Eventually, I stopped dwelling on the past and instead focused on what I wanted in the future, and I set out to make it happen (never stopping to be grateful that I could decide to do that!)
In my religious upbringing I learned of a communication we each could personally receive from our father in Heaven, God, Creator. It is called a Patriarchal blessing. I got mine as soon as possible. I have almost memorized it and have no doubt it came from God. There are things told me that no one else could know, certainly not the guy who was a stranger who pronounced the blessing. Ok, so, in that blessing it is stated that it is of importance that I be born to my family, yeah, yeah, but it continues that it is significant that I be reserved to live in a time where I would be free to live and learn, etc. and a time where women had the right to do these things. Now, I have NEVER been concerned with Woman's rights, Quite the opposite, infact. In a Shakespeare class a teacher told me that it was people like me who made her desire to become a teacher because I spoke about how it was good that the Shrew learned her place in a play we were reading. My professor wanted to rid the world of such incorrect ideas of women being property, etc. Um, I was not property and I used and took my freedoms for granted, until at that low time of my life that many freedoms were stripped from me.

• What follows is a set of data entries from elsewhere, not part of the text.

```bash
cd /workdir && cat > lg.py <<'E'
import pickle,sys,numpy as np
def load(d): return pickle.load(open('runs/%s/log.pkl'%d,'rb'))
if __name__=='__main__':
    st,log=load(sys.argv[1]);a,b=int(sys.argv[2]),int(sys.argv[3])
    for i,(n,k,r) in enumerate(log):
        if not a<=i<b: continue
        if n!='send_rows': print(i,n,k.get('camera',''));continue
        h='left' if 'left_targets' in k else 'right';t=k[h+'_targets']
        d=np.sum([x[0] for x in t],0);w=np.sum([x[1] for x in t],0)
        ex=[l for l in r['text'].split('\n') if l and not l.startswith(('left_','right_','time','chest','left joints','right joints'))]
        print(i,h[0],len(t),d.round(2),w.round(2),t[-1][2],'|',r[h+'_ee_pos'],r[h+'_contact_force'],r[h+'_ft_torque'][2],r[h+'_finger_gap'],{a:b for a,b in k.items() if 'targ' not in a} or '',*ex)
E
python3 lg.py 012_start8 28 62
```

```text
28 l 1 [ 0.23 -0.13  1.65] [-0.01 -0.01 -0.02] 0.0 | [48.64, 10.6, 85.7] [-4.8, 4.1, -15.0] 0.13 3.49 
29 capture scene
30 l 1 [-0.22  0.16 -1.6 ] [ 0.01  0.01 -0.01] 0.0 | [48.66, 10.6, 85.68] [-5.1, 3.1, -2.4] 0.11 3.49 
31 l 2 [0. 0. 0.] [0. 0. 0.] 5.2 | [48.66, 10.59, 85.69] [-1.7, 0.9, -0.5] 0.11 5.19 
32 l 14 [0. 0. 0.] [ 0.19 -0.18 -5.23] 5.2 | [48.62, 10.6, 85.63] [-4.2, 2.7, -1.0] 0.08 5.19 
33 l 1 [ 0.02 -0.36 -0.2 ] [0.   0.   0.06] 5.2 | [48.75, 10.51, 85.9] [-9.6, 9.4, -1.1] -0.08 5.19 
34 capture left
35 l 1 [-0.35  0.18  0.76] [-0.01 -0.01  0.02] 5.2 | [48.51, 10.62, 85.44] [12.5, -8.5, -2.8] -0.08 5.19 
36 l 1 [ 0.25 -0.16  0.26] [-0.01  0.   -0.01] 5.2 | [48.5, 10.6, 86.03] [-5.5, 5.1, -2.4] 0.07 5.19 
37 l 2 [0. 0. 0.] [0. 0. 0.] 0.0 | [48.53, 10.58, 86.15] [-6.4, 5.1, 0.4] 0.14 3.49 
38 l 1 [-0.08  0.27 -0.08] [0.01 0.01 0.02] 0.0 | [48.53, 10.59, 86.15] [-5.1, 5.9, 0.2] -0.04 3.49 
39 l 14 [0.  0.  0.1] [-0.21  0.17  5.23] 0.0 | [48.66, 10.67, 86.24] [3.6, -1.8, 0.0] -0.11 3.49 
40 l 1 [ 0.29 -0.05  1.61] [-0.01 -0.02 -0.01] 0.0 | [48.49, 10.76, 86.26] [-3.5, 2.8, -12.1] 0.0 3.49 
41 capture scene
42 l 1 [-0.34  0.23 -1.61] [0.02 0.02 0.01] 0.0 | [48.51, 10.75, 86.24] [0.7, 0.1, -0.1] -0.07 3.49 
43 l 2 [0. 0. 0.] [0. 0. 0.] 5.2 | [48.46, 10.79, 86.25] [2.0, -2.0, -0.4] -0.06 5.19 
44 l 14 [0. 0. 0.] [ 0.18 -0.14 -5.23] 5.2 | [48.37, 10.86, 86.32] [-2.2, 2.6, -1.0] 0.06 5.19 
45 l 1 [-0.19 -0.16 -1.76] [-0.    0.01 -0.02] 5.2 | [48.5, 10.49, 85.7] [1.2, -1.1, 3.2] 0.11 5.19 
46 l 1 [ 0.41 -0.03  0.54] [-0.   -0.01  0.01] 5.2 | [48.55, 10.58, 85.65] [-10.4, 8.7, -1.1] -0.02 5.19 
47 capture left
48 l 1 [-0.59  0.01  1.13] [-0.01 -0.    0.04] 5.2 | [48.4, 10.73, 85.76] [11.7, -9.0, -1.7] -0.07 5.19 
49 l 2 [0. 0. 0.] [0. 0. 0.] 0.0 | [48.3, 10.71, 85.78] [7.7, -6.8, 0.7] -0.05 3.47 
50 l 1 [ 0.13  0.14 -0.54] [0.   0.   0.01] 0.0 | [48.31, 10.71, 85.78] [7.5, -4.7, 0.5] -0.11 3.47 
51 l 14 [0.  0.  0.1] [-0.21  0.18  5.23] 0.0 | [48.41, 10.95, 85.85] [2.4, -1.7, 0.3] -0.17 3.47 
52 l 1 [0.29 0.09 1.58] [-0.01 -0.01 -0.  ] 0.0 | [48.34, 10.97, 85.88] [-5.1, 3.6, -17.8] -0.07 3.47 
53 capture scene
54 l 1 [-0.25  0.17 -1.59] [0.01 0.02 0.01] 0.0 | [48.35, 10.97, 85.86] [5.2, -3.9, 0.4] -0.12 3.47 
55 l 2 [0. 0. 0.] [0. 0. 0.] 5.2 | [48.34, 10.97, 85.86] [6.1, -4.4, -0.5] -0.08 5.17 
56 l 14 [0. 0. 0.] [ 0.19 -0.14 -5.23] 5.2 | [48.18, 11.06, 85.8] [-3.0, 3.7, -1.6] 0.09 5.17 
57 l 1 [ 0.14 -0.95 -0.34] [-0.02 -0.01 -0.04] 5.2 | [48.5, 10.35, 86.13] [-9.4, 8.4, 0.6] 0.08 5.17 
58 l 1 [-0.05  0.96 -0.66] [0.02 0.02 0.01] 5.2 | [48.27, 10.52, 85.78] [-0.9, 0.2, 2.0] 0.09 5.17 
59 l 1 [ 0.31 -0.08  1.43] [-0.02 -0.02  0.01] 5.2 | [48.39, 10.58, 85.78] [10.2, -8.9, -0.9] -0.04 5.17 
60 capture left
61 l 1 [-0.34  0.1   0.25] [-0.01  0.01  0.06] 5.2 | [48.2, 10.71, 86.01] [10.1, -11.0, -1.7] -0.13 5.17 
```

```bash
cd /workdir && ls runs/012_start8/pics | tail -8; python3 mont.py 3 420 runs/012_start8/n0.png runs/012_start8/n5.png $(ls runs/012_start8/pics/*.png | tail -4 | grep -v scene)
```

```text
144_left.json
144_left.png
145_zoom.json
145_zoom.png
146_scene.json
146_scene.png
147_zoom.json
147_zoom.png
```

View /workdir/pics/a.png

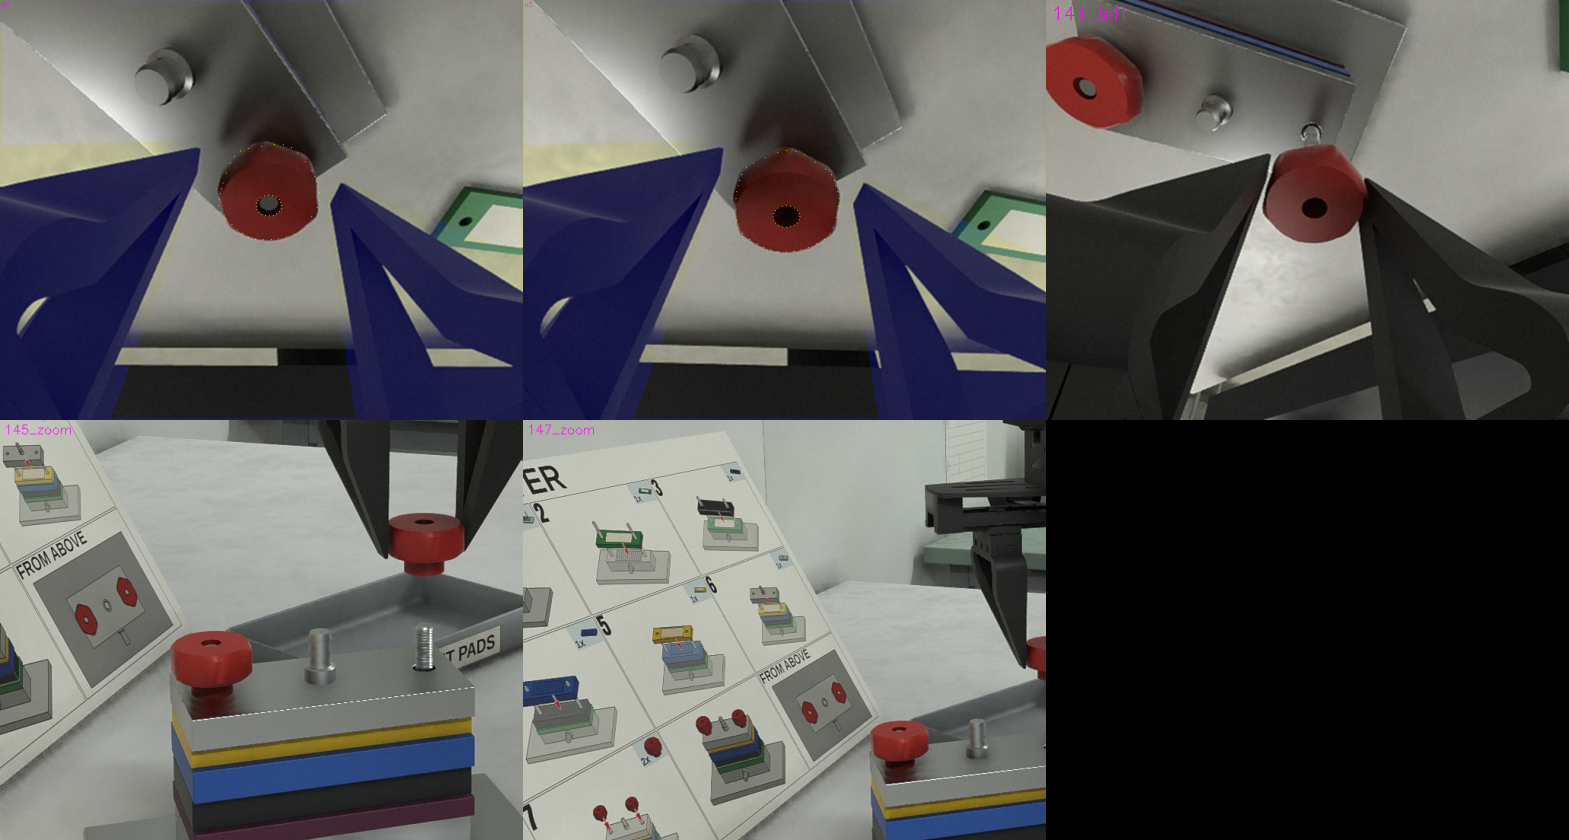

It was the cumulation of many things, but ultimately, as I was watching a documentary about Huguenots (because many ancestors are recorded as being Huguenots and I didn't know what that was) where people had to dare to worship as they desired, and it was then that I felt a flood of thankfulness when I realized how much I have been blessed in merely not being killed for believing what I did.
Often I hear stories about the pioneers and early members of my own faith, and how they struggled. I thought how similar it was to an account of Alma and Amulek having to watch people be killed for believing a thing, then they were imprisoned, but this seems, in history to be the norm more than the exception. My ancestors as practically every person who lives in America came here to escape religious persecution. Like Lehi even, huh?
Anyhow, I am extremely thankful right now, and wish I had been all along. It would have no doubt made me feel thankful for the life I had instead dwelling on the life I could've had.